Et l’Agora, où tant de bouches glorieuses s’étaient ouvertes pour laisser tomber les flots de l’immortelle éloquence !… Et la palestre, où plus tard, mes membres assouplis me gagneraient peut-être, à moi aussi, une couronne, où je sentirais se poser sur mon front ce rameau d’olivier plus précieux aux fils de la Grèce qu’un diadème de pierreries… Et le Lycée, les Portiques, réservés aux sages, et le peuple innombrable des statues, les hermès souriants, les Hercules déifies, les guerriers, les orateurs, tous ceux qui ont fait ma patrie si grande… Et encore la joie de me mêler à la foule, de vivre de son intense vie, moi le pauvre petit rat des champs, qui n’avais jamais, les dieux me pardonnent !… parlé à plus de huit ou neuf étrangers dans ma courte existence !…
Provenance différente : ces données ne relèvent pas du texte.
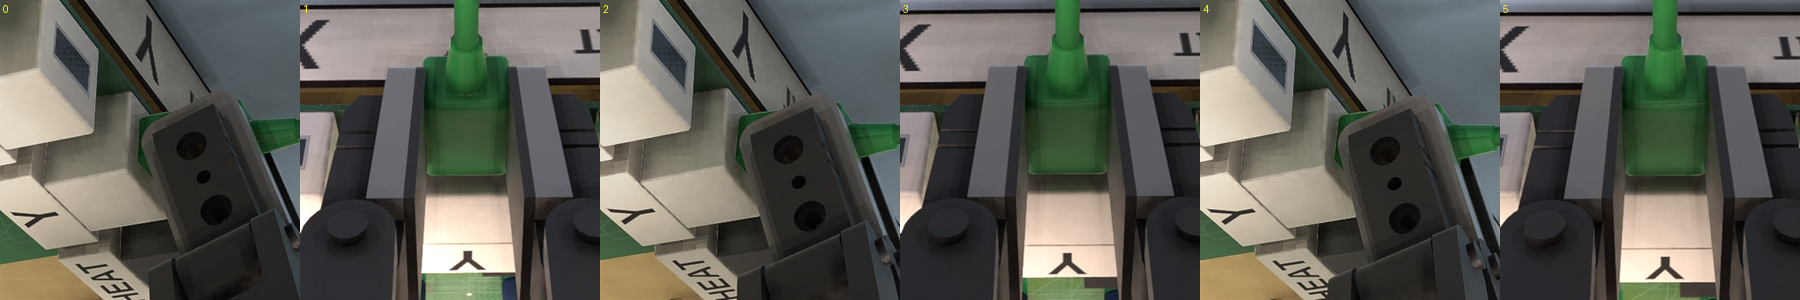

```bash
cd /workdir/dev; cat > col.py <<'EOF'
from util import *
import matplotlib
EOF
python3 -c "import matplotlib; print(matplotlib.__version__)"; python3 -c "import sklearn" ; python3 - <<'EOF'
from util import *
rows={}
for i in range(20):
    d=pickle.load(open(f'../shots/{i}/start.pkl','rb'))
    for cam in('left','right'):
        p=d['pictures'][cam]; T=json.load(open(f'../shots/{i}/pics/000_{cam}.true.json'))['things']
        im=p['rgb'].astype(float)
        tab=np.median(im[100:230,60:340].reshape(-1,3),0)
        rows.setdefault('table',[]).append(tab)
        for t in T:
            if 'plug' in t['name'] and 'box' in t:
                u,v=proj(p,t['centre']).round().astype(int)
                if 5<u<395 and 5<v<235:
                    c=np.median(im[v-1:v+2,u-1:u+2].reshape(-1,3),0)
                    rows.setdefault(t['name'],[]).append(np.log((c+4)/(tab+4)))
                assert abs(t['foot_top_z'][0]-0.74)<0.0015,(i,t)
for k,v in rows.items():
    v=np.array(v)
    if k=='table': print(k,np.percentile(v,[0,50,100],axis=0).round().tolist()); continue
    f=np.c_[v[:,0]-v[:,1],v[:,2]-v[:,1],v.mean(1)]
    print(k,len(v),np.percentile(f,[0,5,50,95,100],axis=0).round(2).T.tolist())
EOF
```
Enfin mes dix ans sonnèrent. C’était l’époque où mes parents avaient résolu de se séparer de moi. Après bien des irrésolutions et des recherches, Nicias avait décidé de me placer chez Lysis, maître d’une école célèbre. Mais la plus grande difficulté était de savoir en quel lieu on m’installerait pour vivre, en dehors de l’école, que je devais fréquenter seulement aux heures de classe. Voulant être certain de la moralité et de la bienveillance de ceux qui me recevraient sous leur toit, mon père était resté longtemps indécis. Le grand-père se rendit avec lui à Athènes. Ils consultèrent leurs amis, s’informèrent avec soin, et enfin eurent le bonheur d’être adressés à une famille modeste, habitant presque à la porte de l’école de Lysis, où je serais reçu avec joie, où mon jeune cœur ne trouverait que soins maternels et bons exemples.